Ромашков устало присел на стул и снял с головы фуражку. Умиленный этой простой житейской картиной, он немножко размяк, расчувствовался и на какие-то минуты забыл о своей трудной работе. Ему сейчас приятно было глядеть на девушку, чувствовать ее радостное волнение, которое передалось и ему.
В окно был виден молодой, образцово разделанный сад. Вечернее солнце освещало среди пестрой листвы крупные румяные яблоки и сизые сливы. Над грядками круто склонились тяжелые шляпы подсолнухов, которые, покачиваясь, словно заглядывали на круглые пестрые арбузы и золотом отливающие зрелые дыни. Все вокруг здесь было необычайно свежим и радостным. И эта ласково шелестящая зелень в саду, и только что выкупанный Миколка с румяными, как яблоко, щеками в горнице, и чистая скатерть на столе и, самотканые половички, и аккуратно сложенная посуда в новом буфете. А смастеренная чьими-то умелыми руками люлька с детской подушечкой казалась особенно уютной и милой. Но самым дорогим для Михаила была притихшая, баюкающая ребенка Настя.
— Как это вы у нас очутились? — спросила девушка, покачивая в люльке Миколку.
— Случай такой выпал... Вот я и решил зайти и на вас посмотреть. — Ромашков любил говорить правду сразу. Слова вырвались сами и прозвучали как признание.
— А теперь я ни за что не поверю. Как это вдруг... — Настя отвернулась и опустила глаза.
— Поверьте. Я все время думал о вас. После той встречи у Евсея Егоровича... Вы меня должны извинить... Я тогда нехорошо с вами разговаривал.
— Но я тоже не лучше, — не поднимая головы, ответила Настя. — Мне потом стыдно было.
— На мою грубость вы просто ответили хорошей насмешкой, — перекладывая на столе с места на место фуражку, проговорил Ромашков.
— Глупо, очень глупо вышло! Но я на самом деле тогда очень боялась... Сейчас везде кабаны да медведи бродят. Я тогда встретила двух людей, так перепугалась, — чуть преувеличивая свой страх, говорила Настя.
— А что за люди?
— Да так, курортники какие-то... Угостили меня дыней... Хотите арбуза или дыни?
— Благодарю. Сегодня на бахче караульщики угощали.

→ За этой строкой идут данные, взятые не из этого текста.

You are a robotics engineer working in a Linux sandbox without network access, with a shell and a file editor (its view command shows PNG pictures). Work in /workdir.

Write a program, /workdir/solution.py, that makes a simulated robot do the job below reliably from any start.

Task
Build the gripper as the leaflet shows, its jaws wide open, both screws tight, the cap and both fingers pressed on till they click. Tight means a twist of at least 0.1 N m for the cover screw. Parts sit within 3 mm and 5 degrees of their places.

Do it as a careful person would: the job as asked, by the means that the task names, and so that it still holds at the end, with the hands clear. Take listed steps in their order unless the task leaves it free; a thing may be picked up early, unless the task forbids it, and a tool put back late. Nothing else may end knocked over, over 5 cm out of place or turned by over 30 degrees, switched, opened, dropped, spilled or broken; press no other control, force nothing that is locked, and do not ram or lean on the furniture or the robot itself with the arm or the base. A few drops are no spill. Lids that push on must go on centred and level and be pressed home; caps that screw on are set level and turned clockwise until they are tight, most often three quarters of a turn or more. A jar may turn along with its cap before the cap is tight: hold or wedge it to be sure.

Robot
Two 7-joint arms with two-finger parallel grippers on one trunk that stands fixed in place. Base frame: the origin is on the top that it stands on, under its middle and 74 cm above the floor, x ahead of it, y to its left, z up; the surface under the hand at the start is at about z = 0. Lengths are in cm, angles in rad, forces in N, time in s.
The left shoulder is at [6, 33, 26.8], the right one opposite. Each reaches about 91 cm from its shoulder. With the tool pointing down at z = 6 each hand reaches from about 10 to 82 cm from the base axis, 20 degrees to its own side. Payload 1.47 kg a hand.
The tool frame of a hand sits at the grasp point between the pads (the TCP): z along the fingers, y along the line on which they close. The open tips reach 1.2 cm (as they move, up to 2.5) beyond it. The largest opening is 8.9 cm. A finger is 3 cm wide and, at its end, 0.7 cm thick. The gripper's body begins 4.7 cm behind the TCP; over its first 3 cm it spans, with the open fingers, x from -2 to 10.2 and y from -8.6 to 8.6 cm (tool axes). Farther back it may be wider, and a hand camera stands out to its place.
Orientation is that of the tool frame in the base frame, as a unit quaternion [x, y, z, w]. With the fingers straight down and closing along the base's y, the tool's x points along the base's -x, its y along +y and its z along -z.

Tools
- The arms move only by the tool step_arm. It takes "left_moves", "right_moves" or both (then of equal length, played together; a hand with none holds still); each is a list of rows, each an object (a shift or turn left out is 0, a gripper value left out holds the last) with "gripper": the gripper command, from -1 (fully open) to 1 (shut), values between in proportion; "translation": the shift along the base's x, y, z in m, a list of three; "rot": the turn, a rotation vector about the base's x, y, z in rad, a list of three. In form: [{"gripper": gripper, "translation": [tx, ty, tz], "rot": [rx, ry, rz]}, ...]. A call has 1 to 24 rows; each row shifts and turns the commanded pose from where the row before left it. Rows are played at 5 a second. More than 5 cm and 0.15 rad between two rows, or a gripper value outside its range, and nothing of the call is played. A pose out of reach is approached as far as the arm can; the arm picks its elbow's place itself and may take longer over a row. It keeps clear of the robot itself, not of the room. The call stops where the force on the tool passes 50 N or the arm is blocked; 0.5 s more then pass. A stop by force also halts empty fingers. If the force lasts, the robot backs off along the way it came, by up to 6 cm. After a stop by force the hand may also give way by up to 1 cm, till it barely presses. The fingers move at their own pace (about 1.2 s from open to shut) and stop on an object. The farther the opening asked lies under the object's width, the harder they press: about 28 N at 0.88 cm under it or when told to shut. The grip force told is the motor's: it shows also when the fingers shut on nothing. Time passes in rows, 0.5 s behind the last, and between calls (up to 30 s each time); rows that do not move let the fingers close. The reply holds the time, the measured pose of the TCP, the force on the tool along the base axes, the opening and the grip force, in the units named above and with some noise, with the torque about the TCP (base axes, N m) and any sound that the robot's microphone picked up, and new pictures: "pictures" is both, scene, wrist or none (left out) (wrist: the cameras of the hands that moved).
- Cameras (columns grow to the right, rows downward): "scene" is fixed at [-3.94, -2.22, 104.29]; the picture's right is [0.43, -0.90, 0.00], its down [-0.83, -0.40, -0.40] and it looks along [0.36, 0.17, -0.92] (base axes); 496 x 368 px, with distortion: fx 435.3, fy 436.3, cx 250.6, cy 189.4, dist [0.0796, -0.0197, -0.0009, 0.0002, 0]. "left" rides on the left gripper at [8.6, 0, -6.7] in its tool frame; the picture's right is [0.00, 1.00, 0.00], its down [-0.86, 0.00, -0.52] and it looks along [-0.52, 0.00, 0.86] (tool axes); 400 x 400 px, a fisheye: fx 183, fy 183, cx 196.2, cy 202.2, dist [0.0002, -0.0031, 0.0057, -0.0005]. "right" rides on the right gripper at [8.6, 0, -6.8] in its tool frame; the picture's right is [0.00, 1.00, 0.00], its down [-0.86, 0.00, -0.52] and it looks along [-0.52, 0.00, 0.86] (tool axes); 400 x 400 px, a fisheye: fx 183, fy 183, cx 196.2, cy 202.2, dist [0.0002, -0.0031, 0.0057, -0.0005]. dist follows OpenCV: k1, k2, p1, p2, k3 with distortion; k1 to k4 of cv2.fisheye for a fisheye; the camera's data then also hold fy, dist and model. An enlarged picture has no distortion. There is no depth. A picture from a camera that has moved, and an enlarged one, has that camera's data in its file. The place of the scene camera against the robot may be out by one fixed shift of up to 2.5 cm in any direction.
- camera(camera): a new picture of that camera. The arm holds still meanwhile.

— Чем же вас тогда угощать? — посматривая на него ожидающим взглядом, спросила Настя.
— Мне сейчас ничего не нужно. Я рад, что встретил вас...
— Это правда? — тихо спросила Настя. — Вы только за этим сюда к нам в Дубовики и пришли?
— Нет. Не только за этим... Еще есть одно дело. По службе я уже почти две недели в лесах.
— А-а! — разочарованно протянула Настя. — Опять, значит, кого-то ищете. А я думала...
— Что вы, Настя, думали? — продолжая тормошить на столе фуражку, спросил Михаил.
— Просто так...
— Просто так ничего не бывает, — озабоченно проговорил Ромашков, чувствуя, что Настя в домашней обстановке разительно переменилась. Исчезло ее наигранное мальчишеское озорство, слетела с лица и та радость, с какой она встретила его.